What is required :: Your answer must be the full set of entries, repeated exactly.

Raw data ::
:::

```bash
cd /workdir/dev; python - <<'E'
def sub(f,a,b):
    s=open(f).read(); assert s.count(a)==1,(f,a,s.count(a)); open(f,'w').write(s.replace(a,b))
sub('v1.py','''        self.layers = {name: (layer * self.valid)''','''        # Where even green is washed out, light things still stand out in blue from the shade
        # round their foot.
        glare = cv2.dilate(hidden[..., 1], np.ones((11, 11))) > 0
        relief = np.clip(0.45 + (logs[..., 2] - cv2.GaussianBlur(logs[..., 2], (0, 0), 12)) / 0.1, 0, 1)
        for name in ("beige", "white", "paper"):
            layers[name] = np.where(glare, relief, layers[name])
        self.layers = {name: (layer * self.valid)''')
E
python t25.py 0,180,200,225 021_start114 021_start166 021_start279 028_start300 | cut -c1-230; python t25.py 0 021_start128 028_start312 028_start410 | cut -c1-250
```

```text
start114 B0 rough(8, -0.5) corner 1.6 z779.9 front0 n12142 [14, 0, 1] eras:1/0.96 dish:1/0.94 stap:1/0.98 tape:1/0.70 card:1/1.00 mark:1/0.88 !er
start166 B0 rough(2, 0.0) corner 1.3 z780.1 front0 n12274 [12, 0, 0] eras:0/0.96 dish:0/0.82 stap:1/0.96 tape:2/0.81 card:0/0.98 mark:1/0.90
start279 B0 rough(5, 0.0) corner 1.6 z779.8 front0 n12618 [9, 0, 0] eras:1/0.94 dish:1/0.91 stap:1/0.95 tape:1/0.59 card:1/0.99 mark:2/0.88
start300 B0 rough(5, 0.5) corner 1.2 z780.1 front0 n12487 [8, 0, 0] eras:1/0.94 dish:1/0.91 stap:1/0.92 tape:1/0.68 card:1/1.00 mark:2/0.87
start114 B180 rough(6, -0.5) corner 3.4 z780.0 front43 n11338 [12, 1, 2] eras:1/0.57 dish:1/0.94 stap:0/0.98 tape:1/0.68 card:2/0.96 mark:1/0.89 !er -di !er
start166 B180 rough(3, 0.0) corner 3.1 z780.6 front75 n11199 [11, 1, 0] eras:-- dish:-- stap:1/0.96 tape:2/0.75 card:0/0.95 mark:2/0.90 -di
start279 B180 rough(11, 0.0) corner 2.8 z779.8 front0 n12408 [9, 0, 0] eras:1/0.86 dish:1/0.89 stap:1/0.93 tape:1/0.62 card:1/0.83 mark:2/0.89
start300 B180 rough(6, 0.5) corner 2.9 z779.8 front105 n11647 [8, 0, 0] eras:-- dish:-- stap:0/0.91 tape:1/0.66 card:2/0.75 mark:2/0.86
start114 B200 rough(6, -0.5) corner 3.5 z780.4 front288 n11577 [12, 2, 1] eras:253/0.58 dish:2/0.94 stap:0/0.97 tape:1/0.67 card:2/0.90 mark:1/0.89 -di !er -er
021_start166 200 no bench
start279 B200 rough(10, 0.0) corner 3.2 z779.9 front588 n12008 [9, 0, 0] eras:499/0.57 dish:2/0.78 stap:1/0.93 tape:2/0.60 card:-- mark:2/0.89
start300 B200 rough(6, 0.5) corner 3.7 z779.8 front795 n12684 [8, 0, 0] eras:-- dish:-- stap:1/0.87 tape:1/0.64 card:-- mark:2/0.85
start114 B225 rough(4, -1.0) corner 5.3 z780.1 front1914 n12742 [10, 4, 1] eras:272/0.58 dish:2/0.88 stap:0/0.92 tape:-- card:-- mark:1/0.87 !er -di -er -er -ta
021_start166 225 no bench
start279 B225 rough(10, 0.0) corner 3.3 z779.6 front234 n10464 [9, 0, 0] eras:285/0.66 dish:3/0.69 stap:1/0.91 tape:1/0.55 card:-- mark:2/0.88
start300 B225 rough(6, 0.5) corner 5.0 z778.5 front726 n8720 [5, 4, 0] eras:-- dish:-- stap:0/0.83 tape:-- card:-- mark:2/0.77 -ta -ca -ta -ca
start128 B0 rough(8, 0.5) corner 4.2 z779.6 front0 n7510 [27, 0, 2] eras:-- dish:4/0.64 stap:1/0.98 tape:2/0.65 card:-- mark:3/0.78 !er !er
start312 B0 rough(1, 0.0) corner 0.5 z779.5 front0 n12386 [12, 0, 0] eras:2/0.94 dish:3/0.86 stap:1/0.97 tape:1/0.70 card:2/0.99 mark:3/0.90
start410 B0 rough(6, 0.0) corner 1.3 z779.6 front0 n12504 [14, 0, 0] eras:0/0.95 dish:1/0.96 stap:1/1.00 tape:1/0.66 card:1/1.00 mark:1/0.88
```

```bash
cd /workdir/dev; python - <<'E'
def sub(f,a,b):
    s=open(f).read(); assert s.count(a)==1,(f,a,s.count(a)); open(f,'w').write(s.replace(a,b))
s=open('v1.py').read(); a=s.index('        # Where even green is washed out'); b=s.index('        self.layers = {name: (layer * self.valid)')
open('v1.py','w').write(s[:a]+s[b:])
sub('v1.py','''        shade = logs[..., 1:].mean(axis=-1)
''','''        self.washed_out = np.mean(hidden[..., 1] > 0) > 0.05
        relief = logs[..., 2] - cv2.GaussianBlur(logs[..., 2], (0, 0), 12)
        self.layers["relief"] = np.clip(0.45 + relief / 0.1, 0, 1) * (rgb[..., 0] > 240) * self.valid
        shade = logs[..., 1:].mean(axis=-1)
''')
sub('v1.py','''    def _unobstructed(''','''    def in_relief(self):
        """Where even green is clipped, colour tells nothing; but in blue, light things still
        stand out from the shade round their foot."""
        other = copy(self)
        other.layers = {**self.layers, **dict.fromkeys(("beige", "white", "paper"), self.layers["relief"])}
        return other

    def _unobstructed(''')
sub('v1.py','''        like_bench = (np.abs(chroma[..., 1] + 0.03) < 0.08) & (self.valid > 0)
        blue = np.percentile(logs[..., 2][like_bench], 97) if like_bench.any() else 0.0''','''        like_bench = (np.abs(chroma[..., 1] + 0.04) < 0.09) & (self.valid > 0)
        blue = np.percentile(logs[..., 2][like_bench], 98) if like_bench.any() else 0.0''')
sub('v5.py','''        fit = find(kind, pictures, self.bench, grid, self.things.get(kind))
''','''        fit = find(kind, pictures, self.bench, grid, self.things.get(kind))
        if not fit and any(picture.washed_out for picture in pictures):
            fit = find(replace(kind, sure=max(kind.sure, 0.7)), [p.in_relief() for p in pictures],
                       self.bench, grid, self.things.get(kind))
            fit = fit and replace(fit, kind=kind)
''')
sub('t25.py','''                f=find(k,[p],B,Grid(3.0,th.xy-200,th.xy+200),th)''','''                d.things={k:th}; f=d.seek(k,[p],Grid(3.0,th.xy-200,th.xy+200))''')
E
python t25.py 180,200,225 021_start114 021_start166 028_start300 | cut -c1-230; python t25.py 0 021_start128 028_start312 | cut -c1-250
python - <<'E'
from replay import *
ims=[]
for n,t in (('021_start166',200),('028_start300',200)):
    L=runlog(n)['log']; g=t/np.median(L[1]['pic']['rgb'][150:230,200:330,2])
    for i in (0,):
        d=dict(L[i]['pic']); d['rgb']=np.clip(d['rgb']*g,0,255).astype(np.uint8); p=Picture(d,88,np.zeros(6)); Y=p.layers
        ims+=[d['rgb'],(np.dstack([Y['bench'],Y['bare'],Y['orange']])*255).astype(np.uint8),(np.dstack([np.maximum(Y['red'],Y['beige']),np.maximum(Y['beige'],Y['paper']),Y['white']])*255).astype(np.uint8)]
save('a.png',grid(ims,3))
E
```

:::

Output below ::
```bash
cd /workdir/dev; python - <<'E'
def sub(f,a,b):
    s=open(f).read(); assert s.count(a)==1,(f,a,s.count(a)); open(f,'w').write(s.replace(a,b))
sub('v1.py','''        self.layers = {name: (layer * self.valid)''','''        # Where even green is washed out, light things still stand out in blue from the shade
        # round their foot.
        glare = cv2.dilate(hidden[..., 1], np.ones((11, 11))) > 0
        relief = np.clip(0.45 + (logs[..., 2] - cv2.GaussianBlur(logs[..., 2], (0, 0), 12)) / 0.1, 0, 1)
        for name in ("beige", "white", "paper"):
            layers[name] = np.where(glare, relief, layers[name])
        self.layers = {name: (layer * self.valid)''')
E
python t25.py 0,180,200,225 021_start114 021_start166 021_start279 028_start300 | cut -c1-230; python t25.py 0 021_start128 028_start312 028_start410 | cut -c1-250
```

```text
start114 B0 rough(8, -0.5) corner 1.6 z779.9 front0 n12142 [14, 0, 1] eras:1/0.96 dish:1/0.94 stap:1/0.98 tape:1/0.70 card:1/1.00 mark:1/0.88 !er
start166 B0 rough(2, 0.0) corner 1.3 z780.1 front0 n12274 [12, 0, 0] eras:0/0.96 dish:0/0.82 stap:1/0.96 tape:2/0.81 card:0/0.98 mark:1/0.90
start279 B0 rough(5, 0.0) corner 1.6 z779.8 front0 n12618 [9, 0, 0] eras:1/0.94 dish:1/0.91 stap:1/0.95 tape:1/0.59 card:1/0.99 mark:2/0.88
start300 B0 rough(5, 0.5) corner 1.2 z780.1 front0 n12487 [8, 0, 0] eras:1/0.94 dish:1/0.91 stap:1/0.92 tape:1/0.68 card:1/1.00 mark:2/0.87
start114 B180 rough(6, -0.5) corner 3.4 z780.0 front43 n11338 [12, 1, 2] eras:1/0.57 dish:1/0.94 stap:0/0.98 tape:1/0.68 card:2/0.96 mark:1/0.89 !er -di !er
start166 B180 rough(3, 0.0) corner 3.1 z780.6 front75 n11199 [11, 1, 0] eras:-- dish:-- stap:1/0.96 tape:2/0.75 card:0/0.95 mark:2/0.90 -di
start279 B180 rough(11, 0.0) corner 2.8 z779.8 front0 n12408 [9, 0, 0] eras:1/0.86 dish:1/0.89 stap:1/0.93 tape:1/0.62 card:1/0.83 mark:2/0.89
start300 B180 rough(6, 0.5) corner 2.9 z779.8 front105 n11647 [8, 0, 0] eras:-- dish:-- stap:0/0.91 tape:1/0.66 card:2/0.75 mark:2/0.86
start114 B200 rough(6, -0.5) corner 3.5 z780.4 front288 n11577 [12, 2, 1] eras:253/0.58 dish:2/0.94 stap:0/0.97 tape:1/0.67 card:2/0.90 mark:1/0.89 -di !er -er
021_start166 200 no bench
start279 B200 rough(10, 0.0) corner 3.2 z779.9 front588 n12008 [9, 0, 0] eras:499/0.57 dish:2/0.78 stap:1/0.93 tape:2/0.60 card:-- mark:2/0.89
start300 B200 rough(6, 0.5) corner 3.7 z779.8 front795 n12684 [8, 0, 0] eras:-- dish:-- stap:1/0.87 tape:1/0.64 card:-- mark:2/0.85
start114 B225 rough(4, -1.0) corner 5.3 z780.1 front1914 n12742 [10, 4, 1] eras:272/0.58 dish:2/0.88 stap:0/0.92 tape:-- card:-- mark:1/0.87 !er -di -er -er -ta
021_start166 225 no bench
start279 B225 rough(10, 0.0) corner 3.3 z779.6 front234 n10464 [9, 0, 0] eras:285/0.66 dish:3/0.69 stap:1/0.91 tape:1/0.55 card:-- mark:2/0.88
start300 B225 rough(6, 0.5) corner 5.0 z778.5 front726 n8720 [5, 4, 0] eras:-- dish:-- stap:0/0.83 tape:-- card:-- mark:2/0.77 -ta -ca -ta -ca
start128 B0 rough(8, 0.5) corner 4.2 z779.6 front0 n7510 [27, 0, 2] eras:-- dish:4/0.64 stap:1/0.98 tape:2/0.65 card:-- mark:3/0.78 !er !er
start312 B0 rough(1, 0.0) corner 0.5 z779.5 front0 n12386 [12, 0, 0] eras:2/0.94 dish:3/0.86 stap:1/0.97 tape:1/0.70 card:2/0.99 mark:3/0.90
start410 B0 rough(6, 0.0) corner 1.3 z779.6 front0 n12504 [14, 0, 0] eras:0/0.95 dish:1/0.96 stap:1/1.00 tape:1/0.66 card:1/1.00 mark:1/0.88
```

```bash
cd /workdir/dev; python - <<'E'
def sub(f,a,b):
    s=open(f).read(); assert s.count(a)==1,(f,a,s.count(a)); open(f,'w').write(s.replace(a,b))
s=open('v1.py').read(); a=s.index('        # Where even green is washed out'); b=s.index('        self.layers = {name: (layer * self.valid)')
open('v1.py','w').write(s[:a]+s[b:])
sub('v1.py','''        shade = logs[..., 1:].mean(axis=-1)
''','''        self.washed_out = np.mean(hidden[..., 1] > 0) > 0.05
        relief = logs[..., 2] - cv2.GaussianBlur(logs[..., 2], (0, 0), 12)
        self.layers["relief"] = np.clip(0.45 + relief / 0.1, 0, 1) * (rgb[..., 0] > 240) * self.valid
        shade = logs[..., 1:].mean(axis=-1)
''')
sub('v1.py','''    def _unobstructed(''','''    def in_relief(self):
        """Where even green is clipped, colour tells nothing; but in blue, light things still
        stand out from the shade round their foot."""
        other = copy(self)
        other.layers = {**self.layers, **dict.fromkeys(("beige", "white", "paper"), self.layers["relief"])}
        return other

    def _unobstructed(''')
sub('v1.py','''        like_bench = (np.abs(chroma[..., 1] + 0.03) < 0.08) & (self.valid > 0)
        blue = np.percentile(logs[..., 2][like_bench], 97) if like_bench.any() else 0.0''','''        like_bench = (np.abs(chroma[..., 1] + 0.04) < 0.09) & (self.valid > 0)
        blue = np.percentile(logs[..., 2][like_bench], 98) if like_bench.any() else 0.0''')
sub('v5.py','''        fit = find(kind, pictures, self.bench, grid, self.things.get(kind))
''','''        fit = find(kind, pictures, self.bench, grid, self.things.get(kind))
        if not fit and any(picture.washed_out for picture in pictures):
            fit = find(replace(kind, sure=max(kind.sure, 0.7)), [p.in_relief() for p in pictures],
                       self.bench, grid, self.things.get(kind))
            fit = fit and replace(fit, kind=kind)
''')
sub('t25.py','''                f=find(k,[p],B,Grid(3.0,th.xy-200,th.xy+200),th)''','''                d.things={k:th}; f=d.seek(k,[p],Grid(3.0,th.xy-200,th.xy+200))''')
E
python t25.py 180,200,225 021_start114 021_start166 028_start300 | cut -c1-230; python t25.py 0 021_start128 028_start312 | cut -c1-250
python - <<'E'
from replay import *
ims=[]
for n,t in (('021_start166',200),('028_start300',200)):
    L=runlog(n)['log']; g=t/np.median(L[1]['pic']['rgb'][150:230,200:330,2])
    for i in (0,):
        d=dict(L[i]['pic']); d['rgb']=np.clip(d['rgb']*g,0,255).astype(np.uint8); p=Picture(d,88,np.zeros(6)); Y=p.layers
        ims+=[d['rgb'],(np.dstack([Y['bench'],Y['bare'],Y['orange']])*255).astype(np.uint8),(np.dstack([np.maximum(Y['red'],Y['beige']),np.maximum(Y['beige'],Y['paper']),Y['white']])*255).astype(np.uint8)]
save('a.png',grid(ims,3))
E
```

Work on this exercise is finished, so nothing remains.